Aku apa adanya, seperti apa yang kau lihat sayangku.
-lirihJika bukan dirinya, memang siapa lagi yang bisa meyakinkan hati sang pujaan hati? Tentang seberapa besar perjuangannya dan sebesar apa ia mencintai dirinya sendiri. Hilir mudik silih berganti, mobil, motor, angkutan kota, dan beberapa kendaraan roda dua melewati mereka tanpa permisi. Menggerus ketenangan jalan raya dan menimbulkan kebisingan yang khas. Namun, di sekitar ia dan Anya hanya terdengar deru napas yang saling bersahut-sahutan.

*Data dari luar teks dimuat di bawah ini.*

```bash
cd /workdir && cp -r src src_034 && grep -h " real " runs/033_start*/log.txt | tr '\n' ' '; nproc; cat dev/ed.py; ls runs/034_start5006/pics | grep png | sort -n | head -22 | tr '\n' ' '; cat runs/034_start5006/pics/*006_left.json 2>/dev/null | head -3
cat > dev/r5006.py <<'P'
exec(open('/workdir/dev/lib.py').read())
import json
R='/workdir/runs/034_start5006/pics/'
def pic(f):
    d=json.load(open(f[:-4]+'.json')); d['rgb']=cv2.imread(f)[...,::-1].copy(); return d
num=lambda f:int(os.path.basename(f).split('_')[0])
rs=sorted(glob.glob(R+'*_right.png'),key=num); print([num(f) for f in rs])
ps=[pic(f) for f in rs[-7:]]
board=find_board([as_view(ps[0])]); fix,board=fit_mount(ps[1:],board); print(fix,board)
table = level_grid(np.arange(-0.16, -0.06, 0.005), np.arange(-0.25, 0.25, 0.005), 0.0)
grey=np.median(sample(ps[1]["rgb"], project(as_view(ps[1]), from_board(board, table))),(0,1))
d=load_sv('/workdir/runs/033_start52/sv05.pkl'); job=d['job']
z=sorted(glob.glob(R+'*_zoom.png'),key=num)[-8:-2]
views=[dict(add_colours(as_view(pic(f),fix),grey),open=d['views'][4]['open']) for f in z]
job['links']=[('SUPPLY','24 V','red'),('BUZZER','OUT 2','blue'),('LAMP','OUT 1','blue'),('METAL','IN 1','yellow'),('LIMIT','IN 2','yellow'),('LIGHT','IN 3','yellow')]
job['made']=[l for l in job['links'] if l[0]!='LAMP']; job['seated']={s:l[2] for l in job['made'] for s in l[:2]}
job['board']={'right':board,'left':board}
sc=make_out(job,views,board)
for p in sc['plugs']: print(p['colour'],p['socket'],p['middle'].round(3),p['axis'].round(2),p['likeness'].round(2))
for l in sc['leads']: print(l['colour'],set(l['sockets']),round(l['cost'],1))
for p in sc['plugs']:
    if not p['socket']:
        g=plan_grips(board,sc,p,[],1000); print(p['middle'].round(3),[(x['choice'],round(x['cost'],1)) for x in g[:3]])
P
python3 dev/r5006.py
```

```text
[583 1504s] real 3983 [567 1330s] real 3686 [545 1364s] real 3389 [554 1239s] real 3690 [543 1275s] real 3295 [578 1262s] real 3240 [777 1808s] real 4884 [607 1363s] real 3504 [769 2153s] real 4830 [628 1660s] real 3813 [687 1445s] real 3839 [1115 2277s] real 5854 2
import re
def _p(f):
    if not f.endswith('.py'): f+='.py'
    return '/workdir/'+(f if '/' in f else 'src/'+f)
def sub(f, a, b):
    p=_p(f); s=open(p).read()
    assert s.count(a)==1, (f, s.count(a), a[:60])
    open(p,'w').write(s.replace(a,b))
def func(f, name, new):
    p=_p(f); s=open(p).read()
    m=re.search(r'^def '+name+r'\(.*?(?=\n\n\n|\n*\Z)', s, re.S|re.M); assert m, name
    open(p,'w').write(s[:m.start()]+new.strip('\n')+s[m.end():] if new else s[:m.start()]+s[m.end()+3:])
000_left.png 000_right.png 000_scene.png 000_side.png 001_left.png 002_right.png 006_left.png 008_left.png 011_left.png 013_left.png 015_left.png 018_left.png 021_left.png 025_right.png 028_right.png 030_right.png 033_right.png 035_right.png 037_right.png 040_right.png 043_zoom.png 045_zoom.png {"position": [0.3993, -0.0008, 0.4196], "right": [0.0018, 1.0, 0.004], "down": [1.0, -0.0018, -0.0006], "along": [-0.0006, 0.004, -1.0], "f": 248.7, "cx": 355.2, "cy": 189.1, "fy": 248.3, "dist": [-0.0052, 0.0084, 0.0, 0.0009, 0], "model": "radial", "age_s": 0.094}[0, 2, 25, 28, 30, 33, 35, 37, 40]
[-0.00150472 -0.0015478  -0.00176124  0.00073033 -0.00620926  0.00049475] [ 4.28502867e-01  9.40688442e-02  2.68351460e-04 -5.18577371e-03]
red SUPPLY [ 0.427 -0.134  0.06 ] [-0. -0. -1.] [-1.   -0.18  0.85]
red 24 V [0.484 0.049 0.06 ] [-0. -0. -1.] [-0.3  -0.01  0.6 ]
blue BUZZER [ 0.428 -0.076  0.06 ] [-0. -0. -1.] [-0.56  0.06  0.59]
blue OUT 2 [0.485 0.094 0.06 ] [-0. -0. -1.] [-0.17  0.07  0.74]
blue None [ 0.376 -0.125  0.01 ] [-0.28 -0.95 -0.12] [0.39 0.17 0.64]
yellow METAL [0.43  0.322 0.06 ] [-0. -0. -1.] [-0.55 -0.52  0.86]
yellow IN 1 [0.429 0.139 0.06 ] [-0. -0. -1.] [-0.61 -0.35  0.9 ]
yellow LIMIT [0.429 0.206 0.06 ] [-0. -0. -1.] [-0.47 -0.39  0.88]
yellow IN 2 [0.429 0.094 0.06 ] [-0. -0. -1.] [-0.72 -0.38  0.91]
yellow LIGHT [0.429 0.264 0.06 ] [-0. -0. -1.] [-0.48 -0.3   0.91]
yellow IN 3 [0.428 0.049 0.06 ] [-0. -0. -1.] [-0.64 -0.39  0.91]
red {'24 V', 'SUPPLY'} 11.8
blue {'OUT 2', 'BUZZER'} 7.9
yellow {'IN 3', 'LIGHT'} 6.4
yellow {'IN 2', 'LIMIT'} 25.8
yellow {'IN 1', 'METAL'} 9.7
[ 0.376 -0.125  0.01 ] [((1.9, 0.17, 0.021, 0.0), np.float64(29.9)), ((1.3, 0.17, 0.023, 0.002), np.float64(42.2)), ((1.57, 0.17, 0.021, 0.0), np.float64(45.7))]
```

"Kamu tuh keras kepalanya na'udzubillah ya, aku udah bilang sama kamu jangan bohong ke aku! Sekarang jujur, kamu pasti capek 'kan sama semuanya?"
Pertanyaan itu memang cukup untuk membuatnya jujur. Namun, Elvan bukanlah manusia yang mudah tergoda untuk mengungkapkan isi hati, hanya karena dia adalah sang kekasih hatinya. Ia tidak seperti itu dan mungkin Anya perlu membujuknya lebih kuat. Sesaat, pikirannya memang begitu, tetapi tak berselang lama pernyataan yang serupa bujukan membuat imannya terkoyak. Seiring berjalannya waktu, apa-apa yang dilakukan dan dinyatakan oleh Anya terasa benar baginya.
"Ingat El, aku nggak akan tahan kamu di samping aku. Tapi, aku juga nggak suka kalau kamu sama cewek lain, aku tau Karina lagi deket sama kamu"
Baru saja ia ingin mengeluarkan pendapat, gadis itu lebih dulu menahannya dengan sebuah pernyataan yang lagi-lagi membuat Elvan tak kuasa menahan diri.
"Kamu tau, arti dari kalung yang kamu pake sama gelang yang kamu kasih? Kita bisa bertukar pikiran, perasaan, dan saling jujur satu sama lain. Dengan kata lain, aku sama kamu itu udah bukan lagi orang asing El. Kita sama-sama saling merasa, saling sayang, lantas apa lagi yang kamu tunggu buat jujur barang setitik aja ke aku?"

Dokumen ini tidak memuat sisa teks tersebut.